My own contribution will be a paper titled “Post-Cinematic Realism” — work in progress for my current book project Discorrelated Images. Here is the abstract:

Post-Cinematic Realism

Shane Denson, Stanford University

In its classical formulation, cinematic realism is based in the photographic ontology of film, i.e. in the photograph’s indexical relation to the world, which grants to film its unique purchase on reality; upon this relation also hinged, for many realist filmmakers, the political promise of realism. Digital media, meanwhile, are widely credited with disrupting indexicality and instituting an alternative ontology of the image. David Rodowick, for example, argues that the interjection of digital code disrupts film’s “automatisms” and eradicates the index in favor of the symbolic. But while such arguments are in many respects compelling, I contend that the disruption of photographic indexicality might also be seen to open up spaces in which to explore new automatisms that communicate reality and/or realism with and through post-indexical technologies.

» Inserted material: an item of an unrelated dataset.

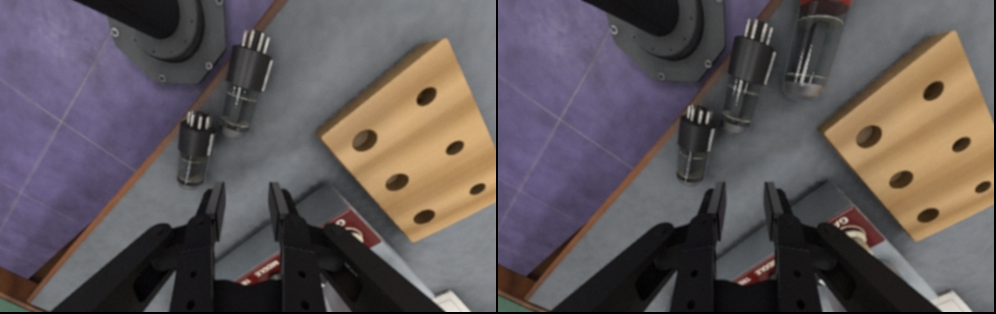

Whereas André Bazin privileged techniques like the long take and deep focus for their power to approximate our natural perception of time and space, theorists like Maurizio Lazzarato and Mark Hansen emphasize post-cinematic media’s ability to approximate the sub-perceptual processing of duration executed by our pre-personal bodies. The perceptual discorrelation of computational images gives way, in other words, to a more precise calibration of machinic and embodied temporalities; simultaneously, the perceptual richness of Bazin’s images becomes less important, while “poor images” (in Hito Steyerl’s term) communicate more directly the material and political realities of a post-cinematic environment. As I will demonstrate with reference to a variety of moving-image texts employing glitches, drones, and other computational objects, post-cinematic media might in fact be credited with a newly intensified political relevance through their institution of a new, post-cinematic realism.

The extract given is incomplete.